Banner closed her eyes and ground her teeth. Insufferable, cantankerous—
“Who you trying to fool, Pa?” Callum demanded. “Yourself? Because you surely can’t think you’re fooling me. You need someone here to make sure you don’t fall and break your damned neck.”
“She was out here telling me I should climb stairs and walk back and forth through the house like a chicken with its head chopped off.”
“Sounds like a good idea to me. You need to move around more.”
“I know what I need!”
“Ah, damn it, I’m done with this. Go ahead and keep hating her for no reason, but quit yelling and cussing at her like she’s a dog. I won’t tolerate it anymore.”
“Y-you—you! You won’t tolerate—!”
“That’s right! She’s
my
partner and I don’t want you speaking to her like that.”
“You didn’t hear what she was yelling at me just now.”
“Yes, I did. Tit for tat. But it stops today. If you can’t be civil, then don’t say anything.”
“Works for me. I got nothing to say to her anyway.”
Callum muttered something under his breath and Banner saw him through the doorway as he stalked off the porch. She realized she was smiling. Callum had taken her side against his father!

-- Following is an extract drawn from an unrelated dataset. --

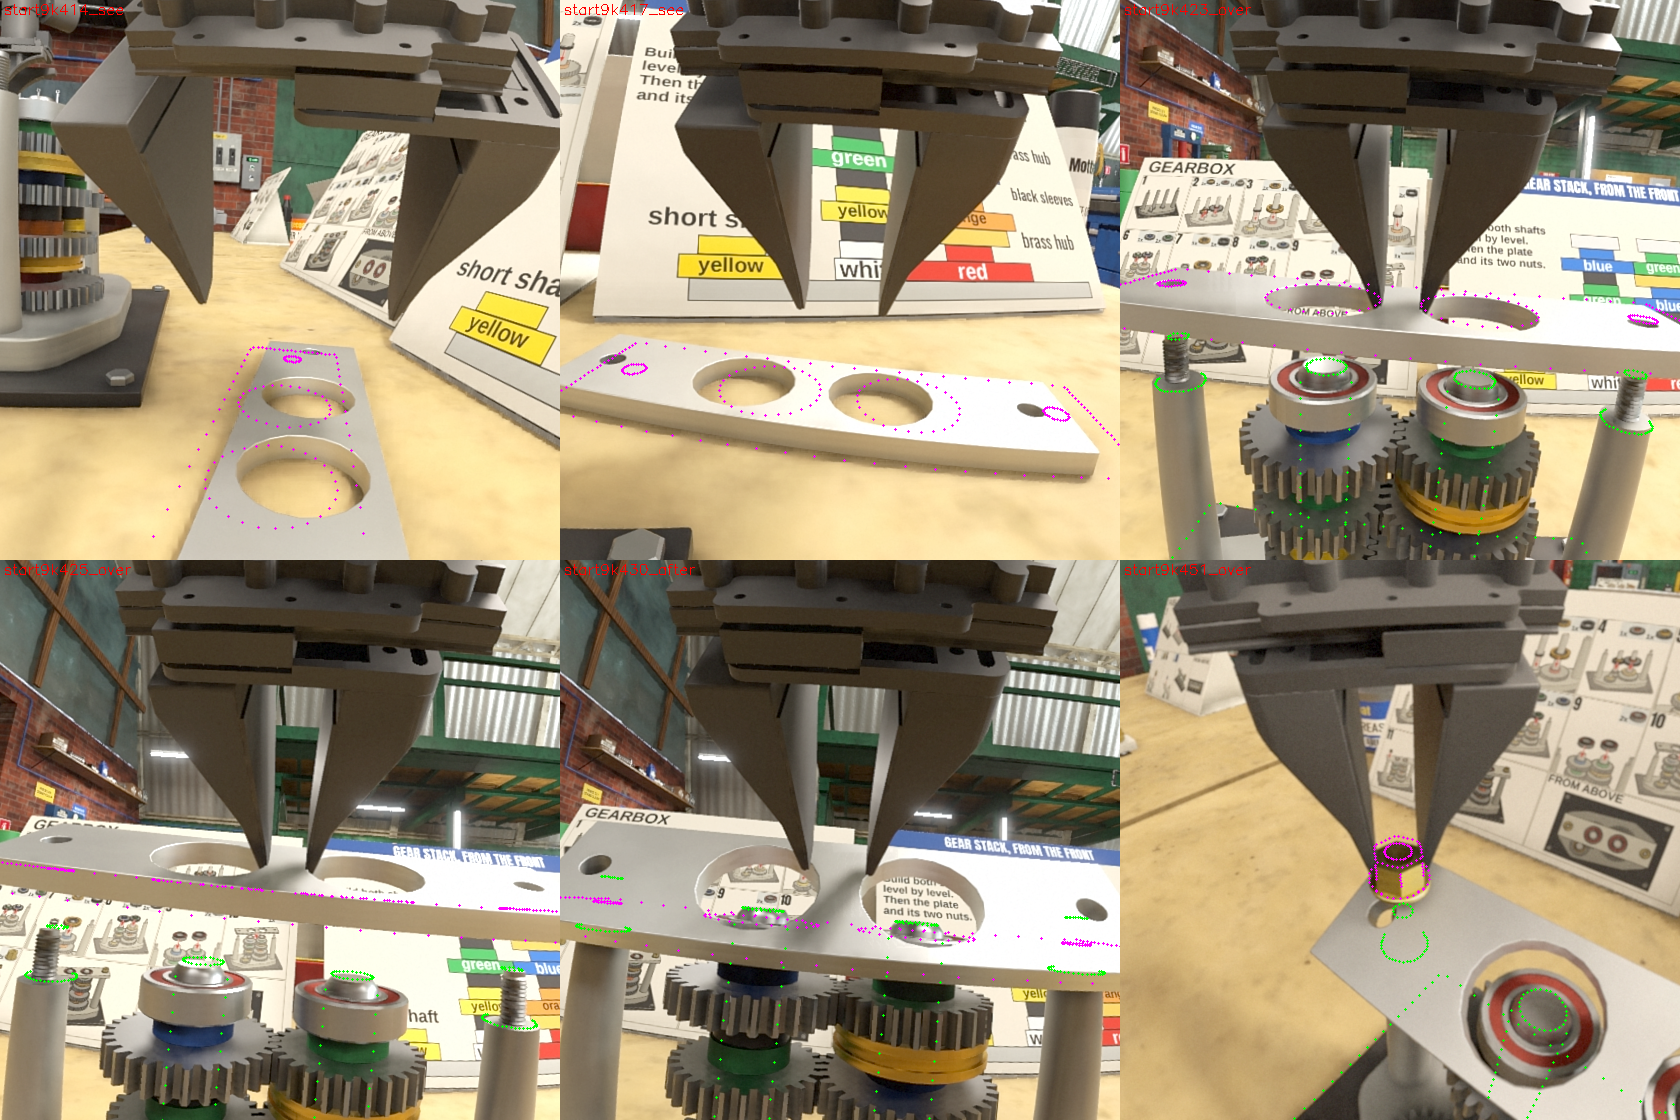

Back in the kitchen, she propped the broom in the corner and caught sight of Callum again through the window. He walked briskly toward the barn, but then he suddenly stopped, removed his hat, and threw it on the ground. He flung back his head to stare at the sky, hands fisted at his sides. She could see the shudder of his chest and she realized he was shaking with . . . what? Anger? After a minute, he flexed his fingers and then bent over slowly and picked up his hat. He brushed it off, shaking his head as if he were arguing with himself or chastising himself, then he stuck the hat back over his inky hair. He glanced over his shoulder right at the kitchen window. Banner sucked in a breath and scrambled back farther into the shadowy interior. Only when he walked with long, angry strides to the barn did she breathe normally again.
She sat at the table in the chair he’d vacated minutes ago. She’d seen similar behavior from Hollis. Callum Latimer was hurting inside, writhing with guilt, remorse, anger, and other emotional shrapnel carried by soldiers and survivors.
Running her fingers up and down the mug he’d drank from, she wondered what she could do, if anything, to ease his suffering. More importantly, was it even her place to try?
###
Following the tracks wasn’t easy. The morning rain had revived the beaten down grass and smudged the hoof prints. When the trail came to a gully, it disappeared altogether. But Callum had seen enough.
He turned Butter back the way they’d come as his thoughts circled back to Banner Payne and those golden brown eyes of hers that looked right through to his troubled mind and broken down heart. How was she able to put into words the feelings that he could hardly understand himself? She was a rare woman. Pretty and smart. Strong and sweet. He waved away a horsefly that buzzed too near his face and imagined that he could still smell Banner’s flowery fragrance where her hand had rested on his sleeve. Her touch, so tender, had startled him. Stirred him.
A hawk flew above, its wings outstretched as it sailed over the pasture land in search of rabbits and field mice. He was reminded of when Harrison had tried to tame a hawk, thinking he could be like the kings of old with their hunting birds.